Por falta de fundamentos, STJ revoga prisão domiciliar de ex-vereador de MG

A prisão domiciliar é uma medida substitutiva da prisão preventiva, e não uma alternativa à prisão. Por isso, a decretação da prisão domiciliar não dispensa os requisitos exigidos pelo Código de Processo Penal para as prisões cautelares em geral.

Ministro Sebastião Reis Júnior disse que não havia motivo para manter prisão
Sergio Amaral

Com esse entendimento, a 6ª Turma do Superior Tribunal de Justiça revogou a prisão domiciliar do ex-vereador de Uberlândia (MG) Alexandre Nogueira da Costa, investigado na operação poderoso chefão. Ele é suspeito de desviar dinheiro do transporte escolar do município e teve o mandato cassado pela Câmara Municipal em março deste ano.

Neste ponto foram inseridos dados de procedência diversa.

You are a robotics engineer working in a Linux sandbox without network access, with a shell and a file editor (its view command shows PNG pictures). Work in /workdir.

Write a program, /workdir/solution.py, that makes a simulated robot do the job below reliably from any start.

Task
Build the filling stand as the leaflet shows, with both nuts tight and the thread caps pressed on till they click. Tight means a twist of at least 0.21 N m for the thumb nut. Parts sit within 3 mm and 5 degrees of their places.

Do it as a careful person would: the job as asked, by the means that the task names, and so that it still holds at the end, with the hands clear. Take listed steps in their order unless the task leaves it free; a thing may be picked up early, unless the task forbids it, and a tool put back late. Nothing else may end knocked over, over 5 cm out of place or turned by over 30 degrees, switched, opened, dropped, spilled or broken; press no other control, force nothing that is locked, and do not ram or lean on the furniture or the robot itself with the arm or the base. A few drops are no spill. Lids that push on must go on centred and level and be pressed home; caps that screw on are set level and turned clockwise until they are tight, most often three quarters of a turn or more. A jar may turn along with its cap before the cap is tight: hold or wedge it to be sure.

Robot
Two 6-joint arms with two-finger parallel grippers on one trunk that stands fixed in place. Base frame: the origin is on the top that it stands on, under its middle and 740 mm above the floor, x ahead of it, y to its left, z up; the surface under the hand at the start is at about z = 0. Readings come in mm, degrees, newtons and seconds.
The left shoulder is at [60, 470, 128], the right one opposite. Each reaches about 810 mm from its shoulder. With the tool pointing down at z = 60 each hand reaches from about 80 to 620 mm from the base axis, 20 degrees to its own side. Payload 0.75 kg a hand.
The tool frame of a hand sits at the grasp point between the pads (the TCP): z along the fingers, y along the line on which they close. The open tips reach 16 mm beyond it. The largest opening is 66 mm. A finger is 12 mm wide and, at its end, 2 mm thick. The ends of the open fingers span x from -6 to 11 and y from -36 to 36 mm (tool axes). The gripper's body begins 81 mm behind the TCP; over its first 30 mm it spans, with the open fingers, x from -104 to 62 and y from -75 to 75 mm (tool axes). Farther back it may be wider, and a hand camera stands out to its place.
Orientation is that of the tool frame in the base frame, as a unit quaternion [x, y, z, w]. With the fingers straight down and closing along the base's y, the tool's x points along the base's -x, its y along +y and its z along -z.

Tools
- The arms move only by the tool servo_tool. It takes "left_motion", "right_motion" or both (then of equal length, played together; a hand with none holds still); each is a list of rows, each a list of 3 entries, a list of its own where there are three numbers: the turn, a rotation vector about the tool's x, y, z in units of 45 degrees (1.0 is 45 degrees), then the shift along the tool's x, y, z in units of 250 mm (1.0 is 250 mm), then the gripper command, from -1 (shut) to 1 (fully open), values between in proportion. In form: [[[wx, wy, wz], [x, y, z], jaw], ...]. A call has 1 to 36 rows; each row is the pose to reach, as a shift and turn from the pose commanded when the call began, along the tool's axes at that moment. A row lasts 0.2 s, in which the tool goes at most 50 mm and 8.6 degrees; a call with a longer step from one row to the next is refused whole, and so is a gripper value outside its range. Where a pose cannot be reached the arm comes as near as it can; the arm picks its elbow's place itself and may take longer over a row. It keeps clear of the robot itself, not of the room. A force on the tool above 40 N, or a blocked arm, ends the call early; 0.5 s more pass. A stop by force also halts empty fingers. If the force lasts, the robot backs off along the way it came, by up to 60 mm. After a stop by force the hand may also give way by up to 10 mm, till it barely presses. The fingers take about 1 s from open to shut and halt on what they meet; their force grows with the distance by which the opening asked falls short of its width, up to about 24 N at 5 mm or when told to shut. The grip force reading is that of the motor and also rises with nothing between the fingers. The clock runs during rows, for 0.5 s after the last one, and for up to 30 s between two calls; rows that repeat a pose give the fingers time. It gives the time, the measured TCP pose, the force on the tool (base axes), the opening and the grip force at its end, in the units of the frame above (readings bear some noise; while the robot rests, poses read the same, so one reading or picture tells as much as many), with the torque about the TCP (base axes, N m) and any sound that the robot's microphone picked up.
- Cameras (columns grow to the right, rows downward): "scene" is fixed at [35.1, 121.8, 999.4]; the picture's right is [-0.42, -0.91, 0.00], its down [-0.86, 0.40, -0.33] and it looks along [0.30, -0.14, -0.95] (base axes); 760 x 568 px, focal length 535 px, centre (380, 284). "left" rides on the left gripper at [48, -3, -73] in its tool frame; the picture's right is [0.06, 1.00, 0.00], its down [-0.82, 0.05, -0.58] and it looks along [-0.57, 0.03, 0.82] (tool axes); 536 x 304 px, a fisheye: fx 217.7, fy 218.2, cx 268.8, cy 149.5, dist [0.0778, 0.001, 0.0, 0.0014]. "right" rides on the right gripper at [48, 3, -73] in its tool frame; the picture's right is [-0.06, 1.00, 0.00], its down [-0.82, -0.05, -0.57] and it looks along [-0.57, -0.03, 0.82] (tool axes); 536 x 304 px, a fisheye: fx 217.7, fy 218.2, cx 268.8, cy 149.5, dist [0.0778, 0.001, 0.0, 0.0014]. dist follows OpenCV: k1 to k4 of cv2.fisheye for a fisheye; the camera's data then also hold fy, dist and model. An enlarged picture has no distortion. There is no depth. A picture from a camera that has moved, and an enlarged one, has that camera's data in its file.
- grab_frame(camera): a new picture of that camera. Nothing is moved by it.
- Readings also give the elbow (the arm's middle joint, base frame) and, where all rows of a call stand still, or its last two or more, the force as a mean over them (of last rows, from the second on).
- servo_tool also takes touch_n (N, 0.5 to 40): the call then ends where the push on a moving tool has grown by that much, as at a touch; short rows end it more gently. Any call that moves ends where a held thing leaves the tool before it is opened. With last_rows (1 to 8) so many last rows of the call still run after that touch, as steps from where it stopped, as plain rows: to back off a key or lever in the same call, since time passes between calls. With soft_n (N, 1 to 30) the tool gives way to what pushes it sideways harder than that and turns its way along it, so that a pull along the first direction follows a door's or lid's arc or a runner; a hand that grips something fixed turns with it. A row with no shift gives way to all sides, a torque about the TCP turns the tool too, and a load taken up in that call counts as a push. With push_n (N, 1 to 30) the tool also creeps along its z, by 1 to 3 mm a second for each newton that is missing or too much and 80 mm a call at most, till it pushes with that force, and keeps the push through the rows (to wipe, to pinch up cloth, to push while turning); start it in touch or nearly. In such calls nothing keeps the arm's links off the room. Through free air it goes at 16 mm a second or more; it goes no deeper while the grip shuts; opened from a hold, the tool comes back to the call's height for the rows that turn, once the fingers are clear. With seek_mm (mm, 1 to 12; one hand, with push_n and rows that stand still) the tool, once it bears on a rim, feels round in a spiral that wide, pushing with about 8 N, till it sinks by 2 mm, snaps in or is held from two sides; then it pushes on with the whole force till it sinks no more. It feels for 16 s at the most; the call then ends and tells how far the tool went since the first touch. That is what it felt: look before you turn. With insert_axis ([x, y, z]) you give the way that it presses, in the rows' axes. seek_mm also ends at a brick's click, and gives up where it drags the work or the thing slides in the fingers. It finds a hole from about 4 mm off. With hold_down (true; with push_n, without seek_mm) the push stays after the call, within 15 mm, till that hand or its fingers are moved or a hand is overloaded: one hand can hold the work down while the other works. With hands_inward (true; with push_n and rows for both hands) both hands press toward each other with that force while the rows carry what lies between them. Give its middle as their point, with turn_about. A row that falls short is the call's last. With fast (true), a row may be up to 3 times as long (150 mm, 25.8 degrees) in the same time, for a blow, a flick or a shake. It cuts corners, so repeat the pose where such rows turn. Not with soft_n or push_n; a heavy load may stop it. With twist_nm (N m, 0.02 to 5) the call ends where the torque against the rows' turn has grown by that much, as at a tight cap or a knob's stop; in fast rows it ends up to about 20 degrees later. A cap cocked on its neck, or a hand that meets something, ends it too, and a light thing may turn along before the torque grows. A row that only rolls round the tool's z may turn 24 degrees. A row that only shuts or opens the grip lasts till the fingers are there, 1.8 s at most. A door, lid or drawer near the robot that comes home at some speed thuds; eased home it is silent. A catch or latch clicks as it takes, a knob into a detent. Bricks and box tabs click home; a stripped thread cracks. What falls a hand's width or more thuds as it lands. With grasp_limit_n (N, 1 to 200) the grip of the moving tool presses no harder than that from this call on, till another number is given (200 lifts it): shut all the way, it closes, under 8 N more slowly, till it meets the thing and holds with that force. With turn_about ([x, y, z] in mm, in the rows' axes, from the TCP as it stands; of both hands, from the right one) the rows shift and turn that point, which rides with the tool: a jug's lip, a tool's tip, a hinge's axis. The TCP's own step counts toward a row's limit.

Apesar da revogação da prisão domiciliar, o colegiado manteve as medidas cautelares alternativas à prisão impostas ao ex-parlamentar pelo Tribunal de Justiça de Minas Gerais, como o monitoramento eletrônico e a proibição de contato com os demais investigados.

Quilômetros em excesso
De acordo com as investigações, Alexandre Nogueira seria o líder de uma organização criminosa que teria desviado mais de R$ 7 milhões do município mediante o aumento artificial da quilometragem apresentada pelos motoristas do transporte escolar.

Segundo a apuração policial, os motoristas recebiam apenas o correspondente à quilometragem efetivamente percorrida, enquanto os valores relativos aos quilômetros em excesso eram desviados pelos operadores do esquema criminoso.

O ex-parlamentar teve a prisão preventiva decretada em março de 2019, mas o TJ-MG, em habeas corpus, determinou que a medida fosse cumprida em regime domiciliar, aplicando, ainda, medidas cautelares diversas da prisão.

Em novo pedido de Habeas Corpus, dessa vez dirigido ao STJ, a defesa alegou que os demais investigados da operação poderoso chefão estão soltos e questionou a manutenção da prisão domiciliar e das medidas cautelares alternativas.

Preventiva e domiciliar
Relator do pedido, o ministro Sebastião Reis Júnior apontou que, ao impor as medidas cautelares distintas da prisão, o TJ-MG fundamentou-as adequadamente na gravidade dos delitos e no risco de reiteração das condutas, tendo em vista que os fatos denunciados teriam perdurado por mais de uma década.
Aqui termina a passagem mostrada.